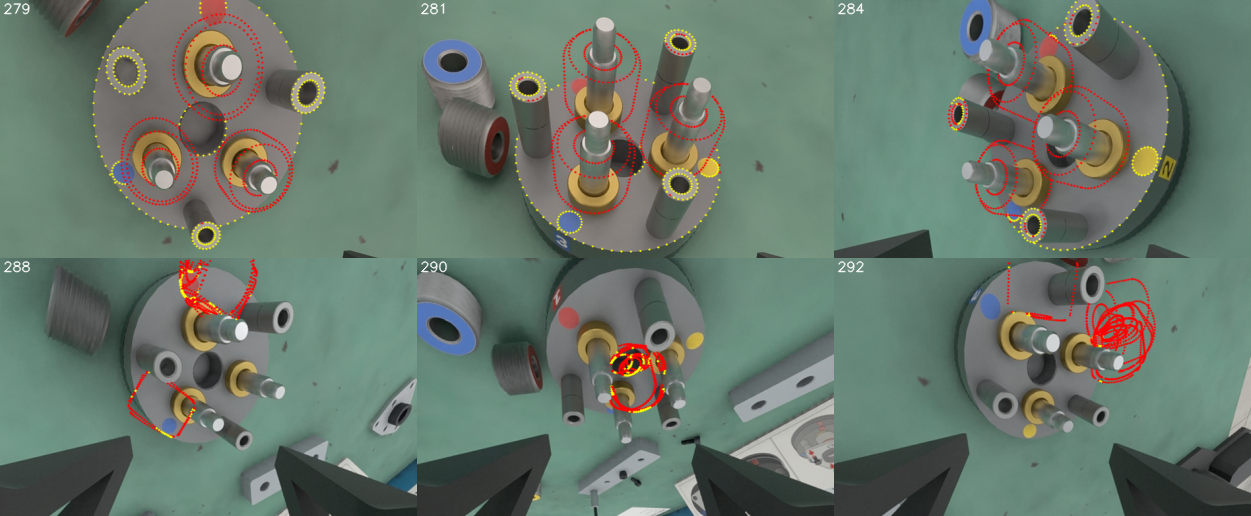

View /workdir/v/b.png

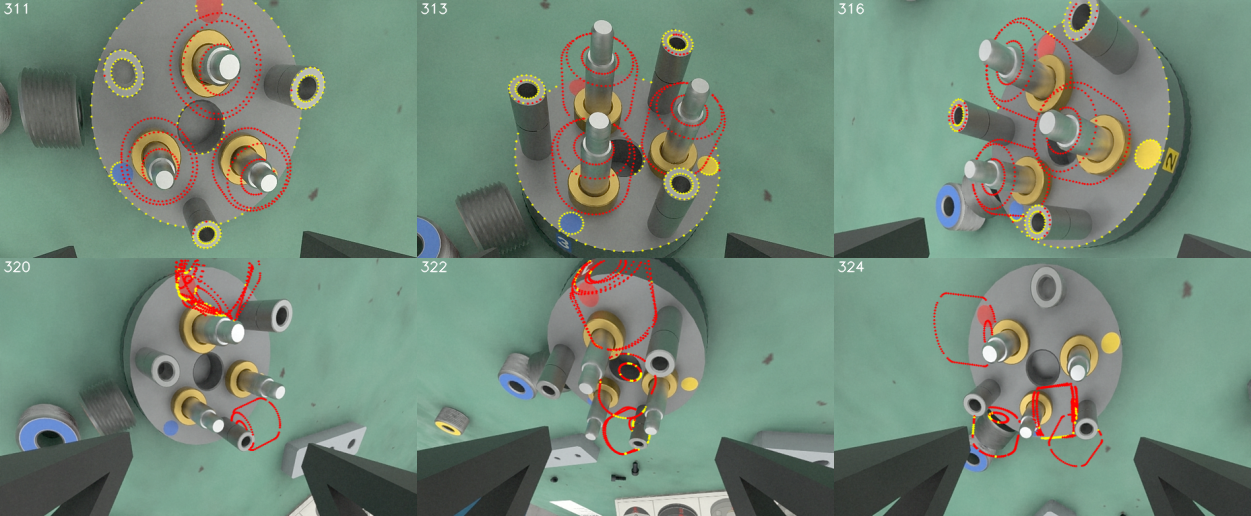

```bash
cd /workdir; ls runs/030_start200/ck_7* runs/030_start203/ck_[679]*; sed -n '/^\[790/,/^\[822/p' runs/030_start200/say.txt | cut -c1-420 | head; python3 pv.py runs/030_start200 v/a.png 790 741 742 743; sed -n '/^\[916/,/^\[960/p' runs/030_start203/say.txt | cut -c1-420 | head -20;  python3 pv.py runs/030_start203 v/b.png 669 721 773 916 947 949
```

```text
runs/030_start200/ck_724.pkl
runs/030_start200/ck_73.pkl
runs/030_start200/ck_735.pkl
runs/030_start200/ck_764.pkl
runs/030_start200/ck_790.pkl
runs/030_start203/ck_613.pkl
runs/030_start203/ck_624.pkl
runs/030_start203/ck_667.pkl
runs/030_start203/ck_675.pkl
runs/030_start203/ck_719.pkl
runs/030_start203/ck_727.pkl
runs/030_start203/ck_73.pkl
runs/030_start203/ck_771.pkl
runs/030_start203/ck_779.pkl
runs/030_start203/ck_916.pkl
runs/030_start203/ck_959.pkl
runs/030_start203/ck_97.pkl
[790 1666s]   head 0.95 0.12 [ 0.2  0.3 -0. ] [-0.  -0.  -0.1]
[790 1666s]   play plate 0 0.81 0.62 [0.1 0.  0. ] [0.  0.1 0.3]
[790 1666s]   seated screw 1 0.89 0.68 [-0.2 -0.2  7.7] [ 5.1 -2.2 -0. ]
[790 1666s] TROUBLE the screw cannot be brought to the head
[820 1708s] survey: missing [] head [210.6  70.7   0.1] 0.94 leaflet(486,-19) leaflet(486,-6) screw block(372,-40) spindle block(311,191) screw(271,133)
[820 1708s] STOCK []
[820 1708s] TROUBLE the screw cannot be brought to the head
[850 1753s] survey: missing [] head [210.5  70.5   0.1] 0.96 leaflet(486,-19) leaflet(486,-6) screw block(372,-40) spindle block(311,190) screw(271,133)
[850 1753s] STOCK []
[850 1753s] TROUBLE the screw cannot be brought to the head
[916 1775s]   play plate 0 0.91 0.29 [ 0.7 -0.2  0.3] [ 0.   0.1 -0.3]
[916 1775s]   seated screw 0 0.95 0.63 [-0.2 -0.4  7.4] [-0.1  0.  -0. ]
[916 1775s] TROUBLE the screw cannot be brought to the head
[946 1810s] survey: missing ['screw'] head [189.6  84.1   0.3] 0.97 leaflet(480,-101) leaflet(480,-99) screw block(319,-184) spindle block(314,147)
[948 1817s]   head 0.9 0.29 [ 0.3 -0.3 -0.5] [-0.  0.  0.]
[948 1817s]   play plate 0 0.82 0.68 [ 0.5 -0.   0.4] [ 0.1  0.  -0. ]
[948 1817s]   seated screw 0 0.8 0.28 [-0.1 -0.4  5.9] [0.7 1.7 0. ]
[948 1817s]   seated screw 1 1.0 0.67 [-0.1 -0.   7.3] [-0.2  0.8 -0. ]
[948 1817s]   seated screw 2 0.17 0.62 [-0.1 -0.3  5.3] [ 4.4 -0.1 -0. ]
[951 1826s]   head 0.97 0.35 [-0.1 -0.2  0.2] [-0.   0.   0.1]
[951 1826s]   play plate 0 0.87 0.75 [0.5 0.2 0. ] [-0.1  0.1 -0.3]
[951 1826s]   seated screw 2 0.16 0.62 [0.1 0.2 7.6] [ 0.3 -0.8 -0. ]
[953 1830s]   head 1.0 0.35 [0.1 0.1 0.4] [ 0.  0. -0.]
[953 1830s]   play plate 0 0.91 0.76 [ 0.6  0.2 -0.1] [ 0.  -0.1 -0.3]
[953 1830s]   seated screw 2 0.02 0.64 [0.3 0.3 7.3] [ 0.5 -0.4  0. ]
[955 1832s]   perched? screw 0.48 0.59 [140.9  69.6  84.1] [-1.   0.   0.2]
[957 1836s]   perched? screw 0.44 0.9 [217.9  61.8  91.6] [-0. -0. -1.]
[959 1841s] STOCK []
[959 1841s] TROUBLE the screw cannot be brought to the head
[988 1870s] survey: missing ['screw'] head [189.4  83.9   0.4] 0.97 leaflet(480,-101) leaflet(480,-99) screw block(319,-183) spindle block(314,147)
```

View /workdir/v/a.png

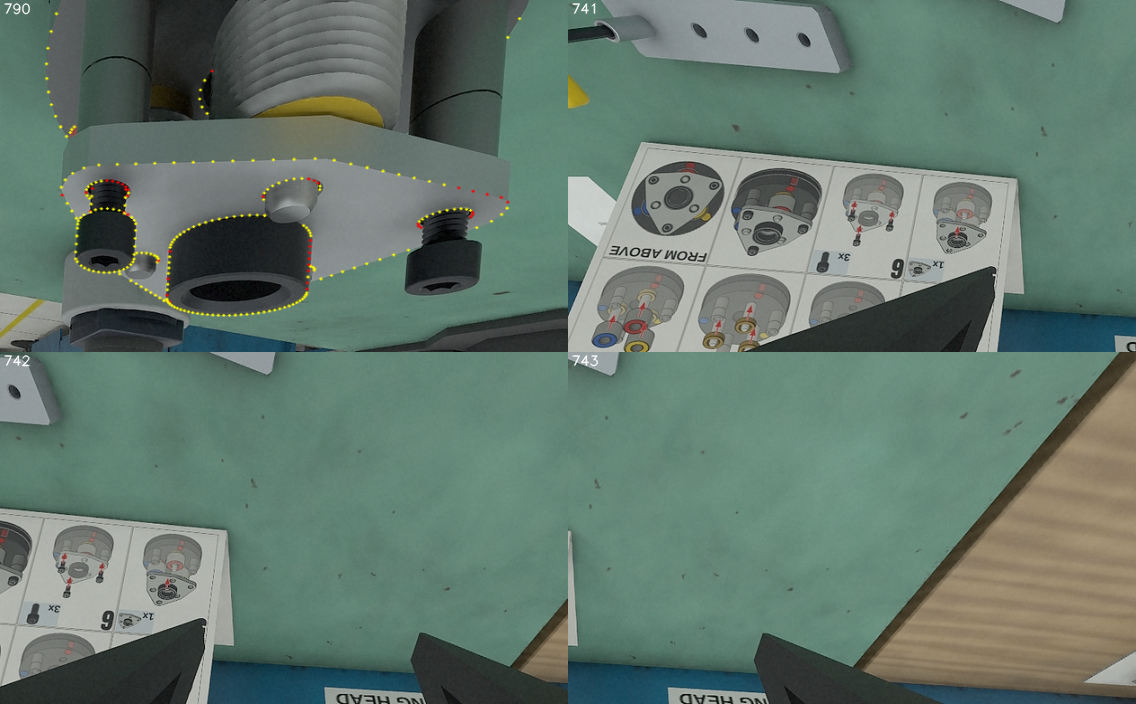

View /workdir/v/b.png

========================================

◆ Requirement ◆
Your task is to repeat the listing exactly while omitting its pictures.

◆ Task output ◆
View /workdir/v/b.png


```bash
cd /workdir; ls runs/030_start200/ck_7* runs/030_start203/ck_[679]*; sed -n '/^\[790/,/^\[822/p' runs/030_start200/say.txt | cut -c1-420 | head; python3 pv.py runs/030_start200 v/a.png 790 741 742 743; sed -n '/^\[916/,/^\[960/p' runs/030_start203/say.txt | cut -c1-420 | head -20;  python3 pv.py runs/030_start203 v/b.png 669 721 773 916 947 949
```

```text
runs/030_start200/ck_724.pkl
runs/030_start200/ck_73.pkl
runs/030_start200/ck_735.pkl
runs/030_start200/ck_764.pkl
runs/030_start200/ck_790.pkl
runs/030_start203/ck_613.pkl
runs/030_start203/ck_624.pkl
runs/030_start203/ck_667.pkl
runs/030_start203/ck_675.pkl
runs/030_start203/ck_719.pkl
runs/030_start203/ck_727.pkl
runs/030_start203/ck_73.pkl
runs/030_start203/ck_771.pkl
runs/030_start203/ck_779.pkl
runs/030_start203/ck_916.pkl
runs/030_start203/ck_959.pkl
runs/030_start203/ck_97.pkl
[790 1666s]   head 0.95 0.12 [ 0.2  0.3 -0. ] [-0.  -0.  -0.1]
[790 1666s]   play plate 0 0.81 0.62 [0.1 0.  0. ] [0.  0.1 0.3]
[790 1666s]   seated screw 1 0.89 0.68 [-0.2 -0.2  7.7] [ 5.1 -2.2 -0. ]
[790 1666s] TROUBLE the screw cannot be brought to the head
[820 1708s] survey: missing [] head [210.6  70.7   0.1] 0.94 leaflet(486,-19) leaflet(486,-6) screw block(372,-40) spindle block(311,191) screw(271,133)
[820 1708s] STOCK []
[820 1708s] TROUBLE the screw cannot be brought to the head
[850 1753s] survey: missing [] head [210.5  70.5   0.1] 0.96 leaflet(486,-19) leaflet(486,-6) screw block(372,-40) spindle block(311,190) screw(271,133)
[850 1753s] STOCK []
[850 1753s] TROUBLE the screw cannot be brought to the head
[916 1775s]   play plate 0 0.91 0.29 [ 0.7 -0.2  0.3] [ 0.   0.1 -0.3]
[916 1775s]   seated screw 0 0.95 0.63 [-0.2 -0.4  7.4] [-0.1  0.  -0. ]
[916 1775s] TROUBLE the screw cannot be brought to the head
[946 1810s] survey: missing ['screw'] head [189.6  84.1   0.3] 0.97 leaflet(480,-101) leaflet(480,-99) screw block(319,-184) spindle block(314,147)
[948 1817s]   head 0.9 0.29 [ 0.3 -0.3 -0.5] [-0.  0.  0.]
[948 1817s]   play plate 0 0.82 0.68 [ 0.5 -0.   0.4] [ 0.1  0.  -0. ]
[948 1817s]   seated screw 0 0.8 0.28 [-0.1 -0.4  5.9] [0.7 1.7 0. ]
[948 1817s]   seated screw 1 1.0 0.67 [-0.1 -0.   7.3] [-0.2  0.8 -0. ]
[948 1817s]   seated screw 2 0.17 0.62 [-0.1 -0.3  5.3] [ 4.4 -0.1 -0. ]
[951 1826s]   head 0.97 0.35 [-0.1 -0.2  0.2] [-0.   0.   0.1]
[951 1826s]   play plate 0 0.87 0.75 [0.5 0.2 0. ] [-0.1  0.1 -0.3]
[951 1826s]   seated screw 2 0.16 0.62 [0.1 0.2 7.6] [ 0.3 -0.8 -0. ]
[953 1830s]   head 1.0 0.35 [0.1 0.1 0.4] [ 0.  0. -0.]
[953 1830s]   play plate 0 0.91 0.76 [ 0.6  0.2 -0.1] [ 0.  -0.1 -0.3]
[953 1830s]   seated screw 2 0.02 0.64 [0.3 0.3 7.3] [ 0.5 -0.4  0. ]
[955 1832s]   perched? screw 0.48 0.59 [140.9  69.6  84.1] [-1.   0.   0.2]
[957 1836s]   perched? screw 0.44 0.9 [217.9  61.8  91.6] [-0. -0. -1.]
[959 1841s] STOCK []
[959 1841s] TROUBLE the screw cannot be brought to the head
[988 1870s] survey: missing ['screw'] head [189.4  83.9   0.4] 0.97 leaflet(480,-101) leaflet(480,-99) screw block(319,-183) spindle block(314,147)
```

View /workdir/v/a.png


View /workdir/v/b.png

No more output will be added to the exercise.